I don't know if it's true, but I heard the price for an extended warranty goes up the later in time you wait to buy it. In some cases it might also be true that after 18 months, and/or some number of miles on the car from original in-service date, it is ineligible for an extended warranty altogether from that automaker (3rd party warranties notwithstanding). Also, when said to be "concurrent", how can it be consider an extended warranty if it does not "extend" past the expiration date of the oriignal factory's bumper to bumper warranty?
For the first three years, essentially everything on the car is covered under Toyota's basic new car warranty, unless you exceed the specified mileage. I believe the "drivetrain" is still covered for 5 years or 60k miles whichever comes first, (altough the traction motor battery is actually covered for 8 years or 100,000 miles), but the rest of the car is only covered for 3 years or 36k miles whichever comes first.

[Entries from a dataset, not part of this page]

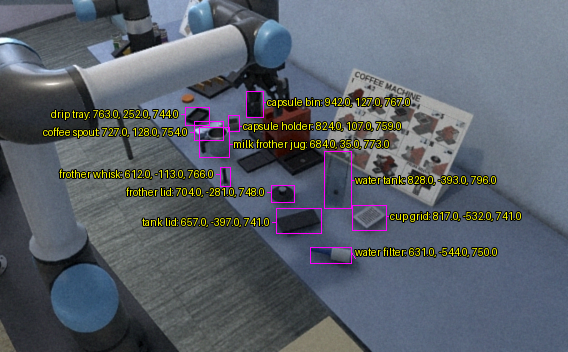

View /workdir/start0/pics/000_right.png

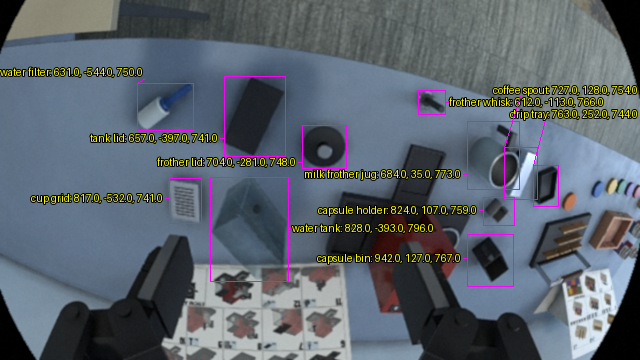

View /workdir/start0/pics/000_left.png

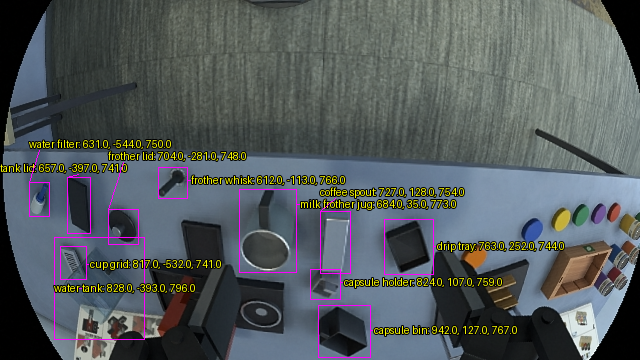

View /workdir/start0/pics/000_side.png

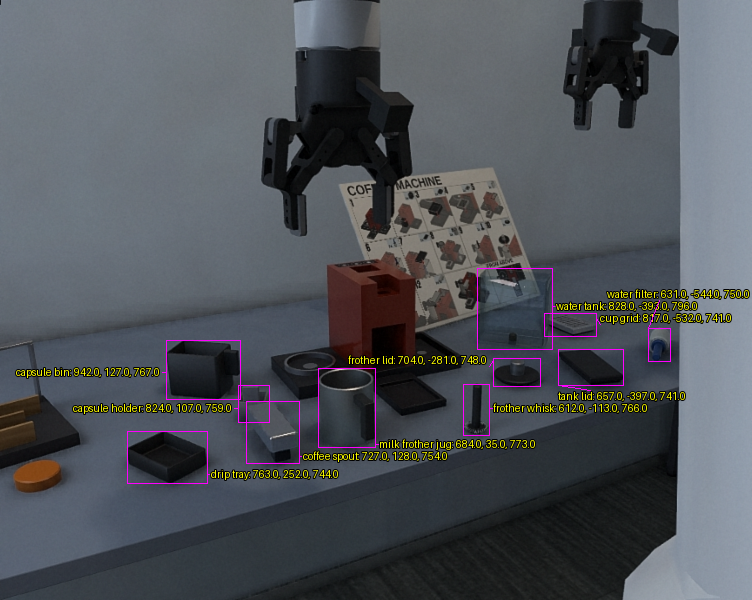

As such, would there ever be a case of an extended warranty that extends the basic new car warranty for less than 48 months or some additional mileage greater than 36k miles? Typically, I think the minimum extended warranties (and also the cheapest) start at 4 years or 50k miles, while the drivetrain components and traction motor battery, still remain covered under the original warranty up to 5 years / 60k miles and 8 years / 100k miles respectively. For this particular car, it is understood that the traction motor battery will never be covered beyond the original Toyota warranty period, and even if it was, the extended coverage will exclude "normal" degradation in that coverage. However, the repair cost for a complete battery failure would easily exceed the cost of that would-be warranty many time over, but sadly there is no existing coverage for that unusual if unlikely event either - even under any available extended warranty - beyond the first 8 years/100k miles.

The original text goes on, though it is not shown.